I suppose the body of a young boy would work as well, except, well... again with the mass that contributes nothing to the vampire's survival, and in this context, the image of scissors just makes me cringe.
So why would a "young" vampire choose to maintain waist-length black hair? Camouflage. With such hair, wearing nothing else, it'd be easy to hide in plain sight (in the night) just waiting motionlessly while prey moves into easy striking range. The boon of making an attack easier might well outweigh the bane of having to deal with the hair on those relatively rare emergencies when sudden flight becomes immediately imperative. Besides, if she has to be where people are, it'd be worthwhile to appear more or less "normal" because solitary vampires, I'd think, would be averse to drawing undue attention to themselves.
There wasn't a lot of "choosing" with these kinds of parameters in mind when Elysse was taken to the Dukesbane dungeon and somehow transmogrified. Somebody thought she was pretty and knew that the duke had a thing for dark-haired girls, and he liked them young, and that was pretty much the end of that. It'd just have made
this line of discussion a bit harder to work with if Elysse had turned out to have hair the colour of driven snow, or the colour of a raging campfire.
The thing about Eliforms (Eli and Abby) that sets them apart from creatures more in line with Lugosi's archetype is that the infection's host apparently survives more or less intact. Lugosi's Dracula doesn't suffer loneliness, guilt or angst, but Eli definitely looked worried (if not outright
scared) when she opened the door to let Oskar into her living room.

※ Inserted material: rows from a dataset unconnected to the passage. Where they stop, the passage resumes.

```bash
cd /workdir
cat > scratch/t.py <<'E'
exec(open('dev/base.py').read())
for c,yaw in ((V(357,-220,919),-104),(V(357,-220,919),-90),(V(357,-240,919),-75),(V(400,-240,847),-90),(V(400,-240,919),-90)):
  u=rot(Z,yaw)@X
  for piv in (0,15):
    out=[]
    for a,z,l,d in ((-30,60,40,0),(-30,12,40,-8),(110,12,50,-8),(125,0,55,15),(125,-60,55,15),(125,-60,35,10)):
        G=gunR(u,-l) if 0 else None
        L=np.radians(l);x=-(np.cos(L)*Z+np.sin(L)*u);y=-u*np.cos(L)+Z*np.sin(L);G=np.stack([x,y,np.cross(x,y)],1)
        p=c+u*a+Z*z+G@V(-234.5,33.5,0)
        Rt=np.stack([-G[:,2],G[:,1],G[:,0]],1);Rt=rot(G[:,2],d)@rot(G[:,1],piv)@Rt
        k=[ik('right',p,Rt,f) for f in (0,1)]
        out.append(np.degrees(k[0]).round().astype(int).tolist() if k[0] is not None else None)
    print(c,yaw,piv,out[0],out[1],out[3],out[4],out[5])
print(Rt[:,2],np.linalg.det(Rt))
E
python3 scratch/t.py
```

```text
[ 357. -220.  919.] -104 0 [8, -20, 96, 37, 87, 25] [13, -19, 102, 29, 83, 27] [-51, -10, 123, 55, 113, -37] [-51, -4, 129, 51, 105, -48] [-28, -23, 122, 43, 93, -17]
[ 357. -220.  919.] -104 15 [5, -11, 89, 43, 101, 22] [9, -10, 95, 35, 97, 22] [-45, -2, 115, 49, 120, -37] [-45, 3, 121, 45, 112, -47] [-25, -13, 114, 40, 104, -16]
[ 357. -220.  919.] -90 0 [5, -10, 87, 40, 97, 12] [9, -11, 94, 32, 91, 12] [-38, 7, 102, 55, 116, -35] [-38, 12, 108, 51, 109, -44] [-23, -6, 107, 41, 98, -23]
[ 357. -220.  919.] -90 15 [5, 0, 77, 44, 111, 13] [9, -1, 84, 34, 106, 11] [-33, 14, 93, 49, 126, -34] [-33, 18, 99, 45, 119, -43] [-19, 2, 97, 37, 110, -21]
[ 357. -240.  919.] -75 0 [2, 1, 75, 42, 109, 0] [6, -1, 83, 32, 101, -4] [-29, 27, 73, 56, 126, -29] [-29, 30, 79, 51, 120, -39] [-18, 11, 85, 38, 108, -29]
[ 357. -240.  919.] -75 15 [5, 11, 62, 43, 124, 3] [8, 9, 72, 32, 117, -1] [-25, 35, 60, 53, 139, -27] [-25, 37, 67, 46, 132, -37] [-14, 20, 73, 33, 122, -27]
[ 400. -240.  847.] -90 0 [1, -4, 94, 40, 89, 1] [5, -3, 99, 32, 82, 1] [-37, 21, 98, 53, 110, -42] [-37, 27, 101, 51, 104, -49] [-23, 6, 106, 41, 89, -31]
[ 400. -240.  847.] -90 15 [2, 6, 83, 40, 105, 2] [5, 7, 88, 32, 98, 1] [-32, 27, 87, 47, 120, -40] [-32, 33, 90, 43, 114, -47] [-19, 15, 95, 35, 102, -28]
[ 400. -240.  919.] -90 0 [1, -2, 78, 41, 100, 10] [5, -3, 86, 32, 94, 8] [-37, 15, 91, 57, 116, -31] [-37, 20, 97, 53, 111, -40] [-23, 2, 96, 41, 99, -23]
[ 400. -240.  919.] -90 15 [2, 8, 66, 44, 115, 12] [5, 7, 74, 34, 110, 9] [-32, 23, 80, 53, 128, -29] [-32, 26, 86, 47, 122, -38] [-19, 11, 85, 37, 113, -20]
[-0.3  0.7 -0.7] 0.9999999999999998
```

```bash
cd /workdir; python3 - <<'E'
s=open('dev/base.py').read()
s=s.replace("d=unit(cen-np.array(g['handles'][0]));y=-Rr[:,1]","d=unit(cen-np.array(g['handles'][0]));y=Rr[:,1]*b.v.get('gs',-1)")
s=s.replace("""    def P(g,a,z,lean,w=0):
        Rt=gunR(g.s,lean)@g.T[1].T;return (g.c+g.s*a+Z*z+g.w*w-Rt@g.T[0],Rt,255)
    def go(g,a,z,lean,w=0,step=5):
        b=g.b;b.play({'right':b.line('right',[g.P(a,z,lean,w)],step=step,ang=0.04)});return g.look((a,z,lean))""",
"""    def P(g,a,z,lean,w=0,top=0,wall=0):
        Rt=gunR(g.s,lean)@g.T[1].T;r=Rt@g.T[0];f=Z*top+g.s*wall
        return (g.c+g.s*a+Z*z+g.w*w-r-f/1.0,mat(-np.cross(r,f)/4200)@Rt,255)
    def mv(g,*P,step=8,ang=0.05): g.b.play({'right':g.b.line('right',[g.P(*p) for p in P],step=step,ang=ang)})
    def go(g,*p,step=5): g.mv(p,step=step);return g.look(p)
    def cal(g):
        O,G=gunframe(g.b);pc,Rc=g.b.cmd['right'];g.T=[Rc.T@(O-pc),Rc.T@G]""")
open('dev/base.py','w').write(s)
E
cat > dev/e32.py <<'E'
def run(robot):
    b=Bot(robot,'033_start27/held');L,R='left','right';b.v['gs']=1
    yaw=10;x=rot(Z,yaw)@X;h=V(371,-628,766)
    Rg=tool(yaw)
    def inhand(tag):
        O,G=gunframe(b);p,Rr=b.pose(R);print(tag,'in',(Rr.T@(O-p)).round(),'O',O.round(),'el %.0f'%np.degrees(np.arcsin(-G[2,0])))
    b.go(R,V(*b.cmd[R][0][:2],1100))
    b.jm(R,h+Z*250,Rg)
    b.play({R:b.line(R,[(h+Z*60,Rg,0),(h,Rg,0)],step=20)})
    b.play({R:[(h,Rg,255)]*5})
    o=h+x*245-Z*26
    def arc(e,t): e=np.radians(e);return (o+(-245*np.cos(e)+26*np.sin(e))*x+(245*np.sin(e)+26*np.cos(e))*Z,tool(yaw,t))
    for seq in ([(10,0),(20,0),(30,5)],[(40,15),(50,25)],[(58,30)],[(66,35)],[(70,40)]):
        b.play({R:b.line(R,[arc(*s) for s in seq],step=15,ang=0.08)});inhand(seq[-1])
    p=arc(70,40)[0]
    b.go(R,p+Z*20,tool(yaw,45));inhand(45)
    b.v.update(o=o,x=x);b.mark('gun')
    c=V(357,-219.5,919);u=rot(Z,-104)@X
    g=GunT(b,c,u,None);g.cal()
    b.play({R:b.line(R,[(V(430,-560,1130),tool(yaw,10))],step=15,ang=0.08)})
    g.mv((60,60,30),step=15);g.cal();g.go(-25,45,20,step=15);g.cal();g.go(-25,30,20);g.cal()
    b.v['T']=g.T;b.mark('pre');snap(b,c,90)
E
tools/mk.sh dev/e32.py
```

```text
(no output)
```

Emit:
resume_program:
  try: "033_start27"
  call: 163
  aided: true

As with the Russian child model I posted a few days ago, for me, the girl in this image is all about the eyes. There's knowledge in those eyes, and pain, and the concept behind this image is an artistic felony.
This girl doesn't belong to the night. She belongs in school singing with the choir or playing a flute with the woodwind ensemble or kicking soccer balls past goalies. She belongs at home with her loving parents and annoying siblings, getting caught with her hands in the cookie jar. She belongs in her well-lit bedroom plopped stomach down on the pink comforter on her bed scribbling all kinds of air-headed preteen nonsense into a diary. She belongs with her friends at the amusement park loading up on Cokes and elephant ears and cotton candy under blue skies and the late afternoon sun.
Elysse standing half naked before the pickup truck projects an image that is a lie. She's very far from defenseless, and hooking up is the last thing on her mind. Within that lie, for an Eliform vampire, is the truth that the lie itself is a lie; hooking up is still the very last thing on her mind, but she's still a
human girl, a
little girl, and needs love, attention, friendship, lots and lots of friends and to
not be careful all the time to put her life at undue risk.
Instead, when she's alone (as she is most of the time), I've an idea she'd consider herself very lucky to find a nice, comfortably dark little untended mausoleum to snooze the day away in.